Матросы, стоявшие на баке американского крейсера, расступились, и кто-то, выдвинувшись вперед, поднял над головой большой картон с надписью. Строев разобрал корявые буквы: «Счастливая плавания».
– …Экипаж «Арканзаса» – тысяча двести человек, из них восемьдесят офицеров. В основном это выпускники военно-морского училища в Аннаполисе, рьяно отстаивающие интересы американского империализма. К их числу принадлежит и командир крейсера кэптен Джеймс Мартин. Борьбу за недопущение в матросскую среду прогрессивных идей они дополняют жесткими мерами дисциплинарных воздействий. Полицейские функции выполняет на корабле специальное подразделение матросских пехотинцев…
Строев покосился на Митина, подсказал:
– Не забудьте о расовой дискриминации.
– …На «Арканзасе», как и на других американских кораблях, имеют место классовые и национальные противоречия, Унизительной дискриминации подвергаются военнослужащие-негры, которых на крейсера около ста человек. Они выполняют самую грязную работу, и наказывают их более строго, чем белых. Это послужило причиной инцидента, случившегося в прошлом году. Военнослужащие-негры с этого корабля потребовали справедливого к себе отношения. Командование флота расценило это выступление как бунт и жестоко расправилось с зачинщиками. Вот что сказал по этому поводу радист «Арканзаса» матрос Ванс: «До тех пор, пока черный знает свое место и держит язык за зубами, его терпят. Но стоит кому-то заявить о своих правах военнослужащего, как ему приклеивают ярлык «бунтаря и смутьяна»…
Море совсем погасло, горизонт растворился в надвигавшейся тьме. Под бортом поблескивали волны, с равномерным шумом отваливались пластами, схлестывались, уносились назад, к корме.
Над головой щелкнул динамик, и строгий металлический голос быстро произнес, словно выстрелил:
– Капитану второго ранга Строеву срочно прибыть на ГКП!

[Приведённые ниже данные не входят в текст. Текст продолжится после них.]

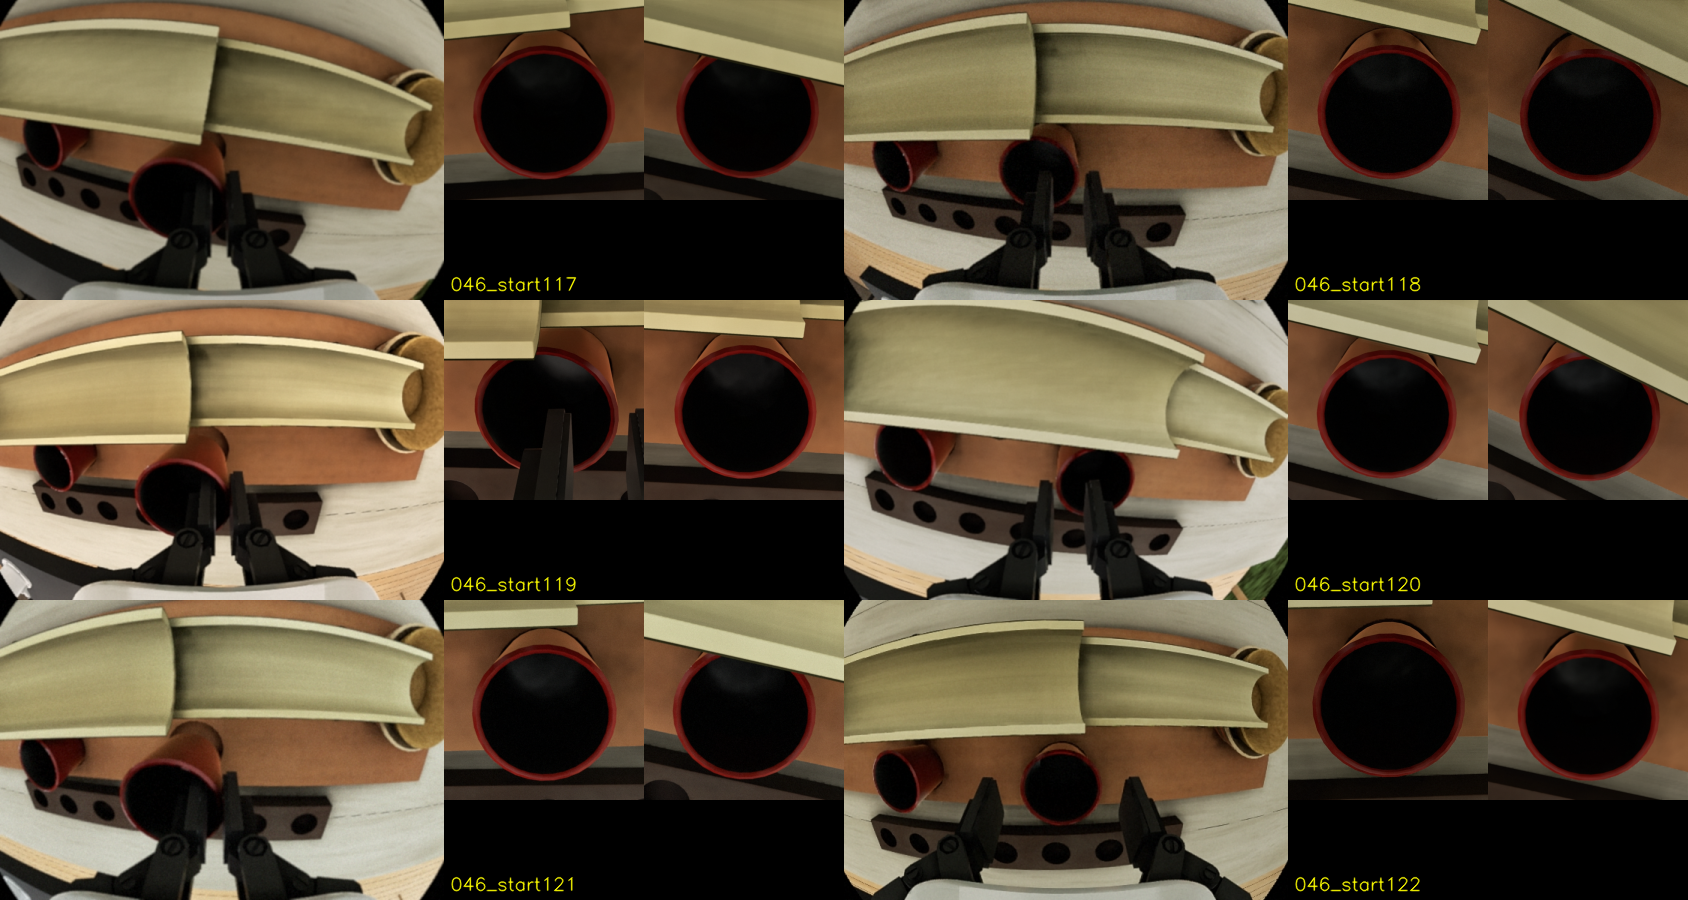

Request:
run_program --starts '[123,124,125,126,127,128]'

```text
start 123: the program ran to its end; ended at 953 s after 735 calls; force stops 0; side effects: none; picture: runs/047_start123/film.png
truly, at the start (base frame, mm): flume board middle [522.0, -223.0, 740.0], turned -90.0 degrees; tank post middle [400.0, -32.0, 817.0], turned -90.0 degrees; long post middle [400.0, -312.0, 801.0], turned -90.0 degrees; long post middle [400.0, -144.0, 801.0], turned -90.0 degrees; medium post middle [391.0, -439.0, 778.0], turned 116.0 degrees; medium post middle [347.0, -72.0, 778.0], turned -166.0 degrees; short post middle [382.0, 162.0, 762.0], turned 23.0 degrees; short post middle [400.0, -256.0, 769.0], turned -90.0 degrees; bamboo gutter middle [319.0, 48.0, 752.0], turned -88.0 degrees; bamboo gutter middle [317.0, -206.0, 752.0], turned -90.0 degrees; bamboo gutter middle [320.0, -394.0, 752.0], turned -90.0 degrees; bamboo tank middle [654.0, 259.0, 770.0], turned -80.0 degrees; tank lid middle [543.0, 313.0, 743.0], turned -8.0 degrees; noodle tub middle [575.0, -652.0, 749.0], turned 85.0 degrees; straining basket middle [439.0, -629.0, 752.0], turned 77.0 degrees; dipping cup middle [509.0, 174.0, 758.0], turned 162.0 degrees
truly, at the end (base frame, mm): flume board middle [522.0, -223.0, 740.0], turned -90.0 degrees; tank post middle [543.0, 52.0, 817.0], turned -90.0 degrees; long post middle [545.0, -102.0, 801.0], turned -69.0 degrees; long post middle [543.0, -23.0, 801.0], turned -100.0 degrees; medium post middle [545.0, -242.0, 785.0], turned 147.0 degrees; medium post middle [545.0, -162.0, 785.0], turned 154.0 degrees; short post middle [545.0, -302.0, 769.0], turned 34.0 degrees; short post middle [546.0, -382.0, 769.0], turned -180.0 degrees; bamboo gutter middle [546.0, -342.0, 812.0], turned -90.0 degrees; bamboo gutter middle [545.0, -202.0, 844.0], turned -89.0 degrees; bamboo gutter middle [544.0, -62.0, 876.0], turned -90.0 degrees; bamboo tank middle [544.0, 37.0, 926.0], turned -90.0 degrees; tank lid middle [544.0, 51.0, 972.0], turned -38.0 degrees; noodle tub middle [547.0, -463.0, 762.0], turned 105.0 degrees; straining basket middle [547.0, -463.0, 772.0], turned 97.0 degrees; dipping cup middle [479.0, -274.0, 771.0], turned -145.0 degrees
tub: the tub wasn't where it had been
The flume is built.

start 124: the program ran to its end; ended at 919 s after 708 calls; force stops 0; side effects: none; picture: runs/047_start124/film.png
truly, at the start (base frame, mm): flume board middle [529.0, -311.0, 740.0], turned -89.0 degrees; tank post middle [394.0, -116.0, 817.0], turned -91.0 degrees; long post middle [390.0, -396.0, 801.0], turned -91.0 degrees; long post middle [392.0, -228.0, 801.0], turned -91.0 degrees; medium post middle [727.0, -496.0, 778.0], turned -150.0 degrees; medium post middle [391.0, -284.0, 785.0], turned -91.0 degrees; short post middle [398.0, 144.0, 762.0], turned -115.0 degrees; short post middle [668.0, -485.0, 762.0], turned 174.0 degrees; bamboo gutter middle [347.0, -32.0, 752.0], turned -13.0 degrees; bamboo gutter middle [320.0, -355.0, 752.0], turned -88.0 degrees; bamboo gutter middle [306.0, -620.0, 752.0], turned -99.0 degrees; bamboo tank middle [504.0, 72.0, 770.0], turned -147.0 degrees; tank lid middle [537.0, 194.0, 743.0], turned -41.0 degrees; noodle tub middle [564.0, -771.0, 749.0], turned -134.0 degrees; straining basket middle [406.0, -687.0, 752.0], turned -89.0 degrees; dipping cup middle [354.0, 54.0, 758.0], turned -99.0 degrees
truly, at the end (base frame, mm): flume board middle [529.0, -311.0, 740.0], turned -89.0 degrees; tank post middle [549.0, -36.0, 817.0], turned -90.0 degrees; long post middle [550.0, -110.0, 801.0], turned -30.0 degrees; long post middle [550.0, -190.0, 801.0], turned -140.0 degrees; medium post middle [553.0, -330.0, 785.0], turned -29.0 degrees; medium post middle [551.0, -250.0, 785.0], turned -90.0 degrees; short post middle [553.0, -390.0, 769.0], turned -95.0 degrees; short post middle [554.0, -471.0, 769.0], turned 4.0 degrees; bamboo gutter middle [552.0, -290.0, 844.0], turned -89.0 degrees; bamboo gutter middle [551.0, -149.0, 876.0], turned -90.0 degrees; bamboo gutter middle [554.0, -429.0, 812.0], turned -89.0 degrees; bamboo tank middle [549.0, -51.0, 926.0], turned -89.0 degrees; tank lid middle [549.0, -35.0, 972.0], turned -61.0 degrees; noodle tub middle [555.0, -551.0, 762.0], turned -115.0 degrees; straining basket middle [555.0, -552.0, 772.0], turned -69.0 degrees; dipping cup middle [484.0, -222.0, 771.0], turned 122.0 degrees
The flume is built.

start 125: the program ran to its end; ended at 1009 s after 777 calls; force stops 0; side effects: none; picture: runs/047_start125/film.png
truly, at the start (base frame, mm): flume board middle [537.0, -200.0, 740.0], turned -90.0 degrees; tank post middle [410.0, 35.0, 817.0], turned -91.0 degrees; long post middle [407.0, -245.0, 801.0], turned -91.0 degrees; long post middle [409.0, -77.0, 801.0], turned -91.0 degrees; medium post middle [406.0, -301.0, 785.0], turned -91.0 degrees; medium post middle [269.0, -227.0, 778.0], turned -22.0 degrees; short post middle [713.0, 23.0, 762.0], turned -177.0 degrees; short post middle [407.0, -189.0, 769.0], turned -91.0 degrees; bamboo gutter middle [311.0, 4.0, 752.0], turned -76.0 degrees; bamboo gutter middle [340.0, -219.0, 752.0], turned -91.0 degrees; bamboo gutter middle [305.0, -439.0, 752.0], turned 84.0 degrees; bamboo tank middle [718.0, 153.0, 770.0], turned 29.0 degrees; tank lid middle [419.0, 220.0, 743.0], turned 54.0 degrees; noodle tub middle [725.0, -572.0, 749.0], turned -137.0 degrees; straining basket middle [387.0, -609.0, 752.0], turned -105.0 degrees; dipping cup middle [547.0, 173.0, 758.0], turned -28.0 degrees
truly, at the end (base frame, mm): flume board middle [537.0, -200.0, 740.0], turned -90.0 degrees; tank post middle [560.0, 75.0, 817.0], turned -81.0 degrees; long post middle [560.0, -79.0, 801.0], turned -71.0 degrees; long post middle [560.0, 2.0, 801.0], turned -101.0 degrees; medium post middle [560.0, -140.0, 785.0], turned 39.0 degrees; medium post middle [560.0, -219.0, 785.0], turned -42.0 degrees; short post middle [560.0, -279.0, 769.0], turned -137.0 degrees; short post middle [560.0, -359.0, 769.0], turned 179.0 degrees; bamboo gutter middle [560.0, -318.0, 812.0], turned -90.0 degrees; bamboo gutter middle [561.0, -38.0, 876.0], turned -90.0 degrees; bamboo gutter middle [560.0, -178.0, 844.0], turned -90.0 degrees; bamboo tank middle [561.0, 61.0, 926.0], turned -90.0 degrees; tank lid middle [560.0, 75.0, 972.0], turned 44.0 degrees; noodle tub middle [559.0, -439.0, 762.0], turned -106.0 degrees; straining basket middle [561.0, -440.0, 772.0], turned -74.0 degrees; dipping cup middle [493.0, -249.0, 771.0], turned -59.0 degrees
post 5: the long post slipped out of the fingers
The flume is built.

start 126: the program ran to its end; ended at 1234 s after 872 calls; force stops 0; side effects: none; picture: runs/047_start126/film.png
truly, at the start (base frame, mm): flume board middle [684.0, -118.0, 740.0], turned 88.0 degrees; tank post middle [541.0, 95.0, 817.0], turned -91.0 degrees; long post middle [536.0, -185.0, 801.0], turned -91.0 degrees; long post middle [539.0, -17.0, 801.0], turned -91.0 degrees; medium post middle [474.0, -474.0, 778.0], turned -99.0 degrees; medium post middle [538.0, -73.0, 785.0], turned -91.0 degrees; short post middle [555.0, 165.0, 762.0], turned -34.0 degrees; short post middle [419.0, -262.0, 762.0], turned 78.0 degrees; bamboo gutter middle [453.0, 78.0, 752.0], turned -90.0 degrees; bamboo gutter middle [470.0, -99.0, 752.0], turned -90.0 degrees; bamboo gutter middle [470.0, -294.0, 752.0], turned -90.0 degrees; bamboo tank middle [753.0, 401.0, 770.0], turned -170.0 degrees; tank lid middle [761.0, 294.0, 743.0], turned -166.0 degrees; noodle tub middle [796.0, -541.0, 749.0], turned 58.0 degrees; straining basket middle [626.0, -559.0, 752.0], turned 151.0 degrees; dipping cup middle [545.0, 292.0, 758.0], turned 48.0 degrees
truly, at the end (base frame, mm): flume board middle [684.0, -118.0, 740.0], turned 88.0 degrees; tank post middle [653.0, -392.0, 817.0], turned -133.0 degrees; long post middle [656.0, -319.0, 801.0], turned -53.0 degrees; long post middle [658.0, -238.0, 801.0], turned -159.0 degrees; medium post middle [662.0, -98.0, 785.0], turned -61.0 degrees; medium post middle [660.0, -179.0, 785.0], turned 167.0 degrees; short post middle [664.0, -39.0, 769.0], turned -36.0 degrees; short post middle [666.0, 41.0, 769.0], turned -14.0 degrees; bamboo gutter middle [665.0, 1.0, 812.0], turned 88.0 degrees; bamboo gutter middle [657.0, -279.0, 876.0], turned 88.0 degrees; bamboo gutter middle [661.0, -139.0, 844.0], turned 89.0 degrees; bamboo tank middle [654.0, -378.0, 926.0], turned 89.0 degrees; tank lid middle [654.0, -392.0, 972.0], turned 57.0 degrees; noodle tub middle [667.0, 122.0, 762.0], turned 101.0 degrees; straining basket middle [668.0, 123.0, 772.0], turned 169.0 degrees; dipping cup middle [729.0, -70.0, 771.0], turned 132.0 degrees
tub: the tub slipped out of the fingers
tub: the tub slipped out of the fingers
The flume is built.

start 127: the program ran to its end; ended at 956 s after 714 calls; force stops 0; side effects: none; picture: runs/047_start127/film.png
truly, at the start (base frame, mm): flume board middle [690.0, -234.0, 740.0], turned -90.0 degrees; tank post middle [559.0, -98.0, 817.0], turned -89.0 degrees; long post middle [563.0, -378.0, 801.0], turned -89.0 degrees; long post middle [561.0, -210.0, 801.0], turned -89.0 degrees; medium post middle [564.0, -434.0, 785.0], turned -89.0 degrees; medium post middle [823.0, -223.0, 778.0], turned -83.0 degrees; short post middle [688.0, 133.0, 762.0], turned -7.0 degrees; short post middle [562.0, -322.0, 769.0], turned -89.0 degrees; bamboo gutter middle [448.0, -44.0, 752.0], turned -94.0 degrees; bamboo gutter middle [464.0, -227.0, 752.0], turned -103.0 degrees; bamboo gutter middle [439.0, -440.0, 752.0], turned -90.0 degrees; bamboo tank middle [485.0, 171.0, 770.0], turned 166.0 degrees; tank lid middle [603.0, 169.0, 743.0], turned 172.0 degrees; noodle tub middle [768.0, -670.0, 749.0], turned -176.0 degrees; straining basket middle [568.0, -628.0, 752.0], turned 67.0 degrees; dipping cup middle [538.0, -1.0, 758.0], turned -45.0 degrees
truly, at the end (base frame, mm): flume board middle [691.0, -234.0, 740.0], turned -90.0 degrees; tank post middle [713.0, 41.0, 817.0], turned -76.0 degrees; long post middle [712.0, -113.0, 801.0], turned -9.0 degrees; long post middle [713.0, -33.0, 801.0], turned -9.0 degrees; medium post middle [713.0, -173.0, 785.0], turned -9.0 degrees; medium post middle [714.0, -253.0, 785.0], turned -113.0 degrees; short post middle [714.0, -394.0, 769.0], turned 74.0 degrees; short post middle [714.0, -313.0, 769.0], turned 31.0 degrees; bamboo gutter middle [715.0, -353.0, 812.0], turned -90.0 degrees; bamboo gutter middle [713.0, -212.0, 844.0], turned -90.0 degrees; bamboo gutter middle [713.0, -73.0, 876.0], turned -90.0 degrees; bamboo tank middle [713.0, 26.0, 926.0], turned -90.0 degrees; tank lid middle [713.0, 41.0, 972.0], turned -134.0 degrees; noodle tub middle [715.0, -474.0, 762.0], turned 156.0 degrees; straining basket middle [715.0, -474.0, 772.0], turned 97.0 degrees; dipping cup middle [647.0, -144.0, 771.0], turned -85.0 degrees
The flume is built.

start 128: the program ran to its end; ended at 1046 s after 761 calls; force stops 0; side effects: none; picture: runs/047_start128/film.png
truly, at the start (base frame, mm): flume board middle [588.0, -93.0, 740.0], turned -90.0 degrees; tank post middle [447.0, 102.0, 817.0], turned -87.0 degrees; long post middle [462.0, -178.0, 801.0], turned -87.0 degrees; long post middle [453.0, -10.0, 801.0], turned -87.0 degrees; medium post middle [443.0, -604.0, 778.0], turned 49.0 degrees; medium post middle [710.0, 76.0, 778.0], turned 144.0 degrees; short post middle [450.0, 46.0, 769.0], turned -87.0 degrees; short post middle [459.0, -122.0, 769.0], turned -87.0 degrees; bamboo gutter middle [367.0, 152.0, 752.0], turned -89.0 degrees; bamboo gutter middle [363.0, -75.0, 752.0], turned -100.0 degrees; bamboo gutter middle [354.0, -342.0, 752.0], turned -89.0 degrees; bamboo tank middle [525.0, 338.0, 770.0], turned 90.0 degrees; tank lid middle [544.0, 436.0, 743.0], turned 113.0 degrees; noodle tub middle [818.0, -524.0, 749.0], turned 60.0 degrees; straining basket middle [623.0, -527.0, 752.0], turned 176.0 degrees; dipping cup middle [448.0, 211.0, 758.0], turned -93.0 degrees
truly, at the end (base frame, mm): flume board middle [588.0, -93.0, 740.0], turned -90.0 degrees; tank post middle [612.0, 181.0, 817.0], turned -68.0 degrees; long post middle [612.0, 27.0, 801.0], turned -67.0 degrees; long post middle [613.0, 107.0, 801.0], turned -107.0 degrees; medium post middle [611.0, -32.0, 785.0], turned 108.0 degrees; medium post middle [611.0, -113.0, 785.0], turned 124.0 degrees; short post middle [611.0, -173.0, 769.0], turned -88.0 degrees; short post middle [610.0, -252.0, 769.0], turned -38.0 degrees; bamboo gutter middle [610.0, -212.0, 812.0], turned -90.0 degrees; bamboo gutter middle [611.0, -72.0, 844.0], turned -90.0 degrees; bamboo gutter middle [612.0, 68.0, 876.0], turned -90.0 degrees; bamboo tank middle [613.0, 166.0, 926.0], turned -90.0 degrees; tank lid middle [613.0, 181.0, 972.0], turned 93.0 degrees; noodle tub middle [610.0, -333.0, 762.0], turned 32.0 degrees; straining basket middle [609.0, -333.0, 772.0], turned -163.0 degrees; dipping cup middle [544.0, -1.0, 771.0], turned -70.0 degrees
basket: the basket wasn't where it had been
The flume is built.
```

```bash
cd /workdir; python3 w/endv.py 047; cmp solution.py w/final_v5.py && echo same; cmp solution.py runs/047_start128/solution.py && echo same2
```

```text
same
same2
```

На главном командном пункте было тихо. Командир стоял на своем месте, через небольшое окно смотрел в темень моря.
– На «Арканзасе» сыграли боевую тревогу, – спокойно сказал он, как только Строев переступил порог.
– Учения?
– Вероятно, учения. Они нас атакуют.
– Проигрывают атаку, – поправил Строев.
IIIНочью у капитана 1 ранга Винченко разболелась почка, Заснуть он не смог и, одевшись, вышел на палубу. Дул ровный пассат. Звезды висели низко, и было их здесь, как ему казалось, гораздо больше, чем в Северном полушарии. Южный Крест с тремя очень яркими, приковывающими взгляд звездами с каждой ночью все выше поднимался над горизонтом. Был он как единственная веха, позволявшая ориентироваться в этом чужом мире. Так, наверное, в будущем, в дальних космических перелетах космонавтов будет угнетать вид чужих созвездий. И что бы ни писали фантасты, человеку всегда будет неуютно под другим небом, не похожим на небо Родины…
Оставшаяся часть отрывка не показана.